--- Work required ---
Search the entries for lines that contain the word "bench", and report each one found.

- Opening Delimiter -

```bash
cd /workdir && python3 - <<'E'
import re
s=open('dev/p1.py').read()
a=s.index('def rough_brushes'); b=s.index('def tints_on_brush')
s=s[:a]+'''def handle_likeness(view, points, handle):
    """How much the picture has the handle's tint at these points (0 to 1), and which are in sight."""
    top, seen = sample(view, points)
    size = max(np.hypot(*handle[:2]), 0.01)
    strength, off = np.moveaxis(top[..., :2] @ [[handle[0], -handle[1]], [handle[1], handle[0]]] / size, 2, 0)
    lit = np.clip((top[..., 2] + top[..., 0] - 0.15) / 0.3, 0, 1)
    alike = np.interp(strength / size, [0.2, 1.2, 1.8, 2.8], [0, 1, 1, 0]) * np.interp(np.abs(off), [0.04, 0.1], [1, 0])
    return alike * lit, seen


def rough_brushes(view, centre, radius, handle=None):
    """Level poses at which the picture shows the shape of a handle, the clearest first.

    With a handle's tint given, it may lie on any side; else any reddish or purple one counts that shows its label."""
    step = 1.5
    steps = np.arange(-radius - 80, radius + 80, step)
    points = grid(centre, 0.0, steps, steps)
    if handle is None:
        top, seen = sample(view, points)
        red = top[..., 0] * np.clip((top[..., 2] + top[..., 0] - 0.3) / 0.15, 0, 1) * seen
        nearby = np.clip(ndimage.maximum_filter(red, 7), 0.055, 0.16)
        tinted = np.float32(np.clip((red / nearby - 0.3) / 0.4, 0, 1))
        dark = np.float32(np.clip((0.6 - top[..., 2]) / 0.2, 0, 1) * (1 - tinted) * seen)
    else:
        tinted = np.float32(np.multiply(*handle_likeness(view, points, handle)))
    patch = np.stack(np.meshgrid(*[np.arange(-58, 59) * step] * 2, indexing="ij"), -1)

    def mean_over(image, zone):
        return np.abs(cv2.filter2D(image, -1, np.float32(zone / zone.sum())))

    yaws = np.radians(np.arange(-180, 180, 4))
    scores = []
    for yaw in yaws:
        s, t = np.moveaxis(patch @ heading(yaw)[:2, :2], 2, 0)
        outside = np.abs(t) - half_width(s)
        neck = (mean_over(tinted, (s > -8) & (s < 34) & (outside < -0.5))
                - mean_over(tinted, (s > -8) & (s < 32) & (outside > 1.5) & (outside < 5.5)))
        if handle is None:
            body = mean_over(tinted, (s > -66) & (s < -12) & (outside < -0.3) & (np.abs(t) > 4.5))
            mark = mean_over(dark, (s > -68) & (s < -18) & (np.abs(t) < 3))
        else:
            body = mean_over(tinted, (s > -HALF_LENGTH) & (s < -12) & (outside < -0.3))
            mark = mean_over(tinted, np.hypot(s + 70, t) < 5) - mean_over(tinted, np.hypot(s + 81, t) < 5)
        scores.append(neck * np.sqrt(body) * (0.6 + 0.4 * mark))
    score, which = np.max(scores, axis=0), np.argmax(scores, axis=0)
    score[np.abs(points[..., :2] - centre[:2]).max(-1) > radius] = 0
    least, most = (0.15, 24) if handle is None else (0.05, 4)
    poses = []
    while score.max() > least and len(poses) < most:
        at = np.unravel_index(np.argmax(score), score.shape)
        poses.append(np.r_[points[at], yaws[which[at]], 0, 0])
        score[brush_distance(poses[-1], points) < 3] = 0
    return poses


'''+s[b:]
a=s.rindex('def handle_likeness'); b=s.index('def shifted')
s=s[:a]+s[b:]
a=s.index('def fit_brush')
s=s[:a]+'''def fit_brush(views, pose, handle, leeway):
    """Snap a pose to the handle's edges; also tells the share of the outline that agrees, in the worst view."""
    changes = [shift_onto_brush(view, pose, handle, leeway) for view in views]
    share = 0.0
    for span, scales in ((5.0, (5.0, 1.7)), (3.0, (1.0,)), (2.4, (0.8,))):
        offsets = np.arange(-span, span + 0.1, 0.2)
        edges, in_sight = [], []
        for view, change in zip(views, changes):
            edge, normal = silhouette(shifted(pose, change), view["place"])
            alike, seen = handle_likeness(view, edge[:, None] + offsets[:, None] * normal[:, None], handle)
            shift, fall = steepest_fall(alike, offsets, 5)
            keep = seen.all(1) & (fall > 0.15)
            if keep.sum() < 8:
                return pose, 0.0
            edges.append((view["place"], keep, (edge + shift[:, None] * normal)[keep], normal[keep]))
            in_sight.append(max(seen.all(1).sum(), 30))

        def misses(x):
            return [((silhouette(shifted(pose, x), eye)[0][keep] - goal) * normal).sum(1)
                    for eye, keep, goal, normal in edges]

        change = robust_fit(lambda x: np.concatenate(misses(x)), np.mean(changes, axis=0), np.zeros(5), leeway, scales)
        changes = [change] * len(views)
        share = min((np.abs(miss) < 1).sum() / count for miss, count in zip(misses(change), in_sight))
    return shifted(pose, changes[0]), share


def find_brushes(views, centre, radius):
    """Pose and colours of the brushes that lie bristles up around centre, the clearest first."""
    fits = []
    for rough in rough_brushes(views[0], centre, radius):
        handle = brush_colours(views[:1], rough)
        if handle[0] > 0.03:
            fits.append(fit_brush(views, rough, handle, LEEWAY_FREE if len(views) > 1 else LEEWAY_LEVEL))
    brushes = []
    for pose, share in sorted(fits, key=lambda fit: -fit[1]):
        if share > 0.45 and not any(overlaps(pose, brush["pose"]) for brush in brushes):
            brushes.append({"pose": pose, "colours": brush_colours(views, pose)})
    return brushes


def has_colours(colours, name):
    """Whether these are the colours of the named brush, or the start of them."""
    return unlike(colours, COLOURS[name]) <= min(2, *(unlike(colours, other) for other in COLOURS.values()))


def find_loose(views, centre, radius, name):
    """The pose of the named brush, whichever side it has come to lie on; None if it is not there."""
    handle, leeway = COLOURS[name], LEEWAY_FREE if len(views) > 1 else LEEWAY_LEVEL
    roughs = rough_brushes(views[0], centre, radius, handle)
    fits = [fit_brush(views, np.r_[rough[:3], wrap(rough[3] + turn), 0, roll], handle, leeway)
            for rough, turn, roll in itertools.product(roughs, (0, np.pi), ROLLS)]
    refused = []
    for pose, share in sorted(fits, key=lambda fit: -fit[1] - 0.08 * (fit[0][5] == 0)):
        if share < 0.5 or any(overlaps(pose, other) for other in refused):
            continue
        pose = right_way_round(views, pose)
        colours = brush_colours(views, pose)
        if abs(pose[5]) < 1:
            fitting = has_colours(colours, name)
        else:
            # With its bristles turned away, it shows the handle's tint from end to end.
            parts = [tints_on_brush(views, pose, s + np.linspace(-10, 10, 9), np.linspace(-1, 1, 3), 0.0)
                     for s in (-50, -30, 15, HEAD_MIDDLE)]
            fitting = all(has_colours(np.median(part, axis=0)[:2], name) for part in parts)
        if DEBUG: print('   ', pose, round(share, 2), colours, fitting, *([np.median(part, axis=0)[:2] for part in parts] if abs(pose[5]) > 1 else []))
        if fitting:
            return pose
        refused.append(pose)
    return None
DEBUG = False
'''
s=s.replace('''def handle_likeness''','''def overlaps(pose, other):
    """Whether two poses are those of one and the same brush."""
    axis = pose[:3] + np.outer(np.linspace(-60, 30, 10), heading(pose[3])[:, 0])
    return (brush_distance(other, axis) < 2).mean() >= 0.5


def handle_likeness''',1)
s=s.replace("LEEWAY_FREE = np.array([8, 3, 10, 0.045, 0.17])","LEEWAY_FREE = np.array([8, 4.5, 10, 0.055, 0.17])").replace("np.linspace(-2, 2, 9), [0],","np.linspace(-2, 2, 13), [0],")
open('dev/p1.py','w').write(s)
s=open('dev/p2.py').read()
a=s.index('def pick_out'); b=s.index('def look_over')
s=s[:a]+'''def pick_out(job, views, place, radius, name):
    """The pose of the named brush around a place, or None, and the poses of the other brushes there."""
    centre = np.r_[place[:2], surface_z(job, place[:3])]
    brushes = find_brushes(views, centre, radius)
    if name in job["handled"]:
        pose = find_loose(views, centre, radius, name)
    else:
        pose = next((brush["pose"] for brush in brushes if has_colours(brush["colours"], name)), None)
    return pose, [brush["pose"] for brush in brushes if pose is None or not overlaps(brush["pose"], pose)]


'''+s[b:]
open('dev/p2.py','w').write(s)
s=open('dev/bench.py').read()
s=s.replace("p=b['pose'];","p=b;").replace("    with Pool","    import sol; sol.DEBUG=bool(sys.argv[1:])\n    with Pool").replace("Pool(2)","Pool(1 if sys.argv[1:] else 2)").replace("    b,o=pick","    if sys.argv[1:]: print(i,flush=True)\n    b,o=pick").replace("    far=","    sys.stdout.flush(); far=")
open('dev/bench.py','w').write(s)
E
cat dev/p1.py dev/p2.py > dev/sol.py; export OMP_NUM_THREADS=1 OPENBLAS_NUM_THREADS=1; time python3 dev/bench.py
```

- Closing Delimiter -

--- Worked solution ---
s=open('dev/bench.py').read()
open('dev/bench.py','w').write(s)
cat dev/p1.py dev/p2.py > dev/sol.py; export OMP_NUM_THREADS=1 OPENBLAS_NUM_THREADS=1; time python3 dev/bench.py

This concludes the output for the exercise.